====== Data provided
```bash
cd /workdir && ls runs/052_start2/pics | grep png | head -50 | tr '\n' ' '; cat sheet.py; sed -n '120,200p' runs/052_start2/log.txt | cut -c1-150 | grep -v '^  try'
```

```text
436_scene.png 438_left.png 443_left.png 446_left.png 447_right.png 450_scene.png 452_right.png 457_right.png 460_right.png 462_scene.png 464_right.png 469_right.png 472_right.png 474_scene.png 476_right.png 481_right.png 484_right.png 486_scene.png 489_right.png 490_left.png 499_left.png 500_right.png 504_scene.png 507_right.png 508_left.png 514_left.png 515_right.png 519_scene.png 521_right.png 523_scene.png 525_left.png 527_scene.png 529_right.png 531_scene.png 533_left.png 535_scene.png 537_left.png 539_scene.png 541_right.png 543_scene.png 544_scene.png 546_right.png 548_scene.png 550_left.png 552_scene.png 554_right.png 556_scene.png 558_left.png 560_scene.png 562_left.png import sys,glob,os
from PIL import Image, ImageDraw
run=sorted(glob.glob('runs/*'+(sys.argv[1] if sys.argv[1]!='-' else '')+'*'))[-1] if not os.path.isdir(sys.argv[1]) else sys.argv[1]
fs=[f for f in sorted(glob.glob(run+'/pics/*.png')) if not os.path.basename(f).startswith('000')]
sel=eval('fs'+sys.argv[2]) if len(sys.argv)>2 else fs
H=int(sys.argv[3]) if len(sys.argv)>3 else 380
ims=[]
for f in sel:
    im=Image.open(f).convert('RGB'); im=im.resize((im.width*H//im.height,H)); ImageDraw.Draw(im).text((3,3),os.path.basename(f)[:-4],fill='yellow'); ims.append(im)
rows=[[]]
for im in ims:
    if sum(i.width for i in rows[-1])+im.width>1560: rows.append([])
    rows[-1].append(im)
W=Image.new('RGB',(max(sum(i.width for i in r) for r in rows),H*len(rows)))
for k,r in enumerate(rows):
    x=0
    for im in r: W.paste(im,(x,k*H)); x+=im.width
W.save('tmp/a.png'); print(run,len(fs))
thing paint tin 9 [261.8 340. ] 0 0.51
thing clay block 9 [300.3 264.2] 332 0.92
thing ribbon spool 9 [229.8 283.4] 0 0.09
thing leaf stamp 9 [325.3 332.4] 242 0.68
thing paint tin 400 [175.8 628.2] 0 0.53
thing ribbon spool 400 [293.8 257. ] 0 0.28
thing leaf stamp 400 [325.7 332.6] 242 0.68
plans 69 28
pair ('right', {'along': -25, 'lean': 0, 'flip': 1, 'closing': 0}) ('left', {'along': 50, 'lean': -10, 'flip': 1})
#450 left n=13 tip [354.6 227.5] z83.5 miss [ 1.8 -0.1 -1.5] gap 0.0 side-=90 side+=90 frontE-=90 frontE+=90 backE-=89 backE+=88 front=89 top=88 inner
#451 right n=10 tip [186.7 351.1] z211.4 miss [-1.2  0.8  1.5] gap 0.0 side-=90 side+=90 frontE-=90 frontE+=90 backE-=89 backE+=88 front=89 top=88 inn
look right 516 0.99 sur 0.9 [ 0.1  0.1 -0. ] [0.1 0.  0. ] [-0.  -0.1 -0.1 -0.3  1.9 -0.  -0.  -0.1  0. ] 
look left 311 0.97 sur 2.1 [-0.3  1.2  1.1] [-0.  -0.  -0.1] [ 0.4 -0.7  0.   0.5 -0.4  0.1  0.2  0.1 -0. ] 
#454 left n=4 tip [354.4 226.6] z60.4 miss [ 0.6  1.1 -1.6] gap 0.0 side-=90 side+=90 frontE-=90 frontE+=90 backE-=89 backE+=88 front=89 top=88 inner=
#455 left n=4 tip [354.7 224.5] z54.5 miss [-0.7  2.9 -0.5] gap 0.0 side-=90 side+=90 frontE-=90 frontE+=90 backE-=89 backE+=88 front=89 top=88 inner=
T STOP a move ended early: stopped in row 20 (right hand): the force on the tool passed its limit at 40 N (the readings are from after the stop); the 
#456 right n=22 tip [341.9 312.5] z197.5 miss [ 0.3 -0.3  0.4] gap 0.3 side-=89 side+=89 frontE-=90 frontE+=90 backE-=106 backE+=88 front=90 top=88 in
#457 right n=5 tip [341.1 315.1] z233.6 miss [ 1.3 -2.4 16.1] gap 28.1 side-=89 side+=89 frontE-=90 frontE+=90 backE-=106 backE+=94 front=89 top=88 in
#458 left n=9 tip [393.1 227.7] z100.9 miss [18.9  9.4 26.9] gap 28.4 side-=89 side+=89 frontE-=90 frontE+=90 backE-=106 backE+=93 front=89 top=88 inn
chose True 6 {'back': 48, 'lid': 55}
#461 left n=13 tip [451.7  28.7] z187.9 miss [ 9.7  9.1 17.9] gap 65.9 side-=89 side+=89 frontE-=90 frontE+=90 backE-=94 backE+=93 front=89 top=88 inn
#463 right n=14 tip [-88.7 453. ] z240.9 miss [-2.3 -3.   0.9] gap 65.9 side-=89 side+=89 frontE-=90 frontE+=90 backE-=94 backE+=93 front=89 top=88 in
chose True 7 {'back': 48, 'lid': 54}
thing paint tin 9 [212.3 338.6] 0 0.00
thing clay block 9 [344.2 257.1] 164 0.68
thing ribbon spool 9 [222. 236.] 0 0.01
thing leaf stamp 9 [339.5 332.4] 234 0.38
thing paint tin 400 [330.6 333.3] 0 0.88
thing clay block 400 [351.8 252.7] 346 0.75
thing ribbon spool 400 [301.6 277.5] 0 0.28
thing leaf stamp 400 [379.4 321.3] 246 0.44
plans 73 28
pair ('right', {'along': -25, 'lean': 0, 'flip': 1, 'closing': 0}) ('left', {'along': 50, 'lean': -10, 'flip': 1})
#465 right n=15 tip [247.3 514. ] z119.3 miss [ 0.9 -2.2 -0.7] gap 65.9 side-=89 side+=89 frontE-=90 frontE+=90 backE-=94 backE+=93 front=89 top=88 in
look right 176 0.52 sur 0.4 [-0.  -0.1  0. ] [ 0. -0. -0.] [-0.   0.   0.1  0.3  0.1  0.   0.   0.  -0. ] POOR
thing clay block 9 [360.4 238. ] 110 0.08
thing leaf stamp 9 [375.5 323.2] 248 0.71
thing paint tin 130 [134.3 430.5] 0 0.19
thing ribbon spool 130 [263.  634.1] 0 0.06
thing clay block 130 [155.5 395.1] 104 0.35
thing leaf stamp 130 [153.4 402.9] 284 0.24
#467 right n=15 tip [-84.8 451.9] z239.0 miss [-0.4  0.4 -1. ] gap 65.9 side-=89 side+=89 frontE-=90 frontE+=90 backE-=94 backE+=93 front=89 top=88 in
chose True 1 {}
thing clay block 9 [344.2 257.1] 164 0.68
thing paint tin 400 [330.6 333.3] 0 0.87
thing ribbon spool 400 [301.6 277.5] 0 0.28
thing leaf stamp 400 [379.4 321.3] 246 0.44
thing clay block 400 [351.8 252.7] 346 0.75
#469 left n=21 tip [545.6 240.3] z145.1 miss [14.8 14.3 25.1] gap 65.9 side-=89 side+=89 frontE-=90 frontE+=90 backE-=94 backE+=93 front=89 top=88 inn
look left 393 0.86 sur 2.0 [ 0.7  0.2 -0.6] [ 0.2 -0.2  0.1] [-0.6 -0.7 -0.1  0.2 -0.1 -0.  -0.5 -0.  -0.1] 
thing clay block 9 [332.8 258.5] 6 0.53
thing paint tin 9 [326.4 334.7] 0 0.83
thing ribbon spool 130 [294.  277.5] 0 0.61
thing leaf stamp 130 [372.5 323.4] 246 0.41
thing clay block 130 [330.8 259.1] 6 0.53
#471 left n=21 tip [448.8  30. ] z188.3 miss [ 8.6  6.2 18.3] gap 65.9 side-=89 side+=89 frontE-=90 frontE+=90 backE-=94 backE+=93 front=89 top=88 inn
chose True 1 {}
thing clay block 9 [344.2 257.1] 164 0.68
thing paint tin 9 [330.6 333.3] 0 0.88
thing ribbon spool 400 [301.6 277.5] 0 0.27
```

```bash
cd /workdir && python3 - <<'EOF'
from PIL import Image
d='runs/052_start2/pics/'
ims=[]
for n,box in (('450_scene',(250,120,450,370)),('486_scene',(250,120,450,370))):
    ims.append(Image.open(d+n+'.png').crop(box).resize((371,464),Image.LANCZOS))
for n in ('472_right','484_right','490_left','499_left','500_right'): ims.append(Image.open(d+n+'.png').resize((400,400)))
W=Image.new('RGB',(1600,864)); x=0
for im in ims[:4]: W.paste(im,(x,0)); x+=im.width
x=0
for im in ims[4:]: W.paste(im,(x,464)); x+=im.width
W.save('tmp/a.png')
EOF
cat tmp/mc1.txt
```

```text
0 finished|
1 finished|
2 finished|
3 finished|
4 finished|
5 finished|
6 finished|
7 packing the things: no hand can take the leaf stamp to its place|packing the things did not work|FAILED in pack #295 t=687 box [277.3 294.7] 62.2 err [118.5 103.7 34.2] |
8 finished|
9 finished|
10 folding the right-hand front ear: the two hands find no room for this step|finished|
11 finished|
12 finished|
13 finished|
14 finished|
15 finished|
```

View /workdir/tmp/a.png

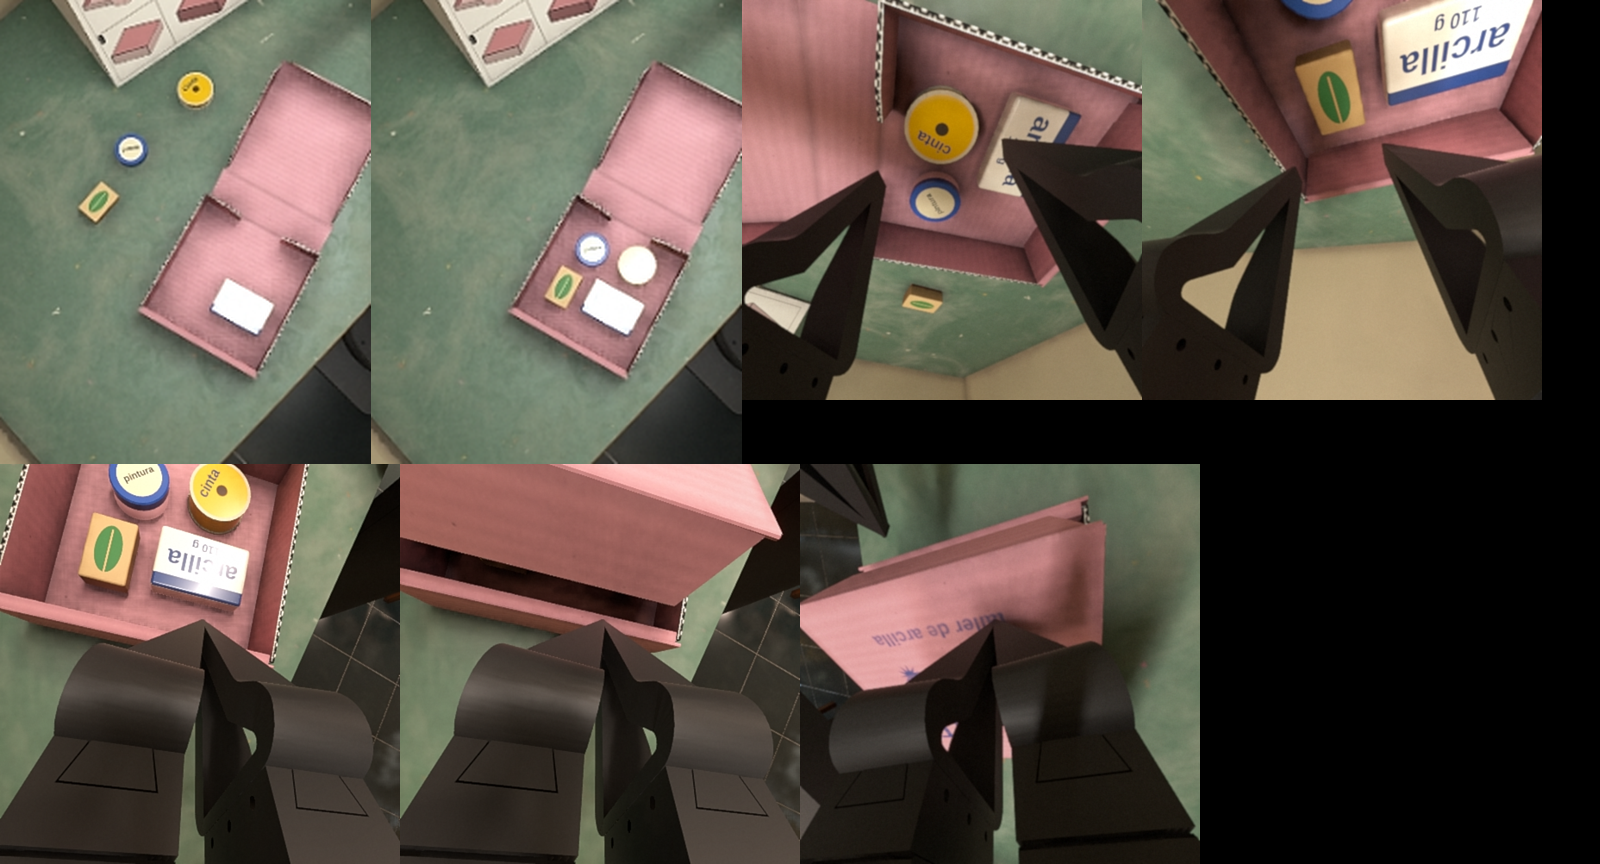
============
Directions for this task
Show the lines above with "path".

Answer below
run=sorted(glob.glob('runs/*'+(sys.argv[1] if sys.argv[1]!='-' else '')+'*'))[-1] if not os.path.isdir(sys.argv[1]) else sys.argv[1]
fs=[f for f in sorted(glob.glob(run+'/pics/*.png')) if not os.path.basename(f).startswith('000')]
    im=Image.open(f).convert('RGB'); im=im.resize((im.width*H//im.height,H)); ImageDraw.Draw(im).text((3,3),os.path.basename(f)[:-4],fill='yellow'); ims.append(im)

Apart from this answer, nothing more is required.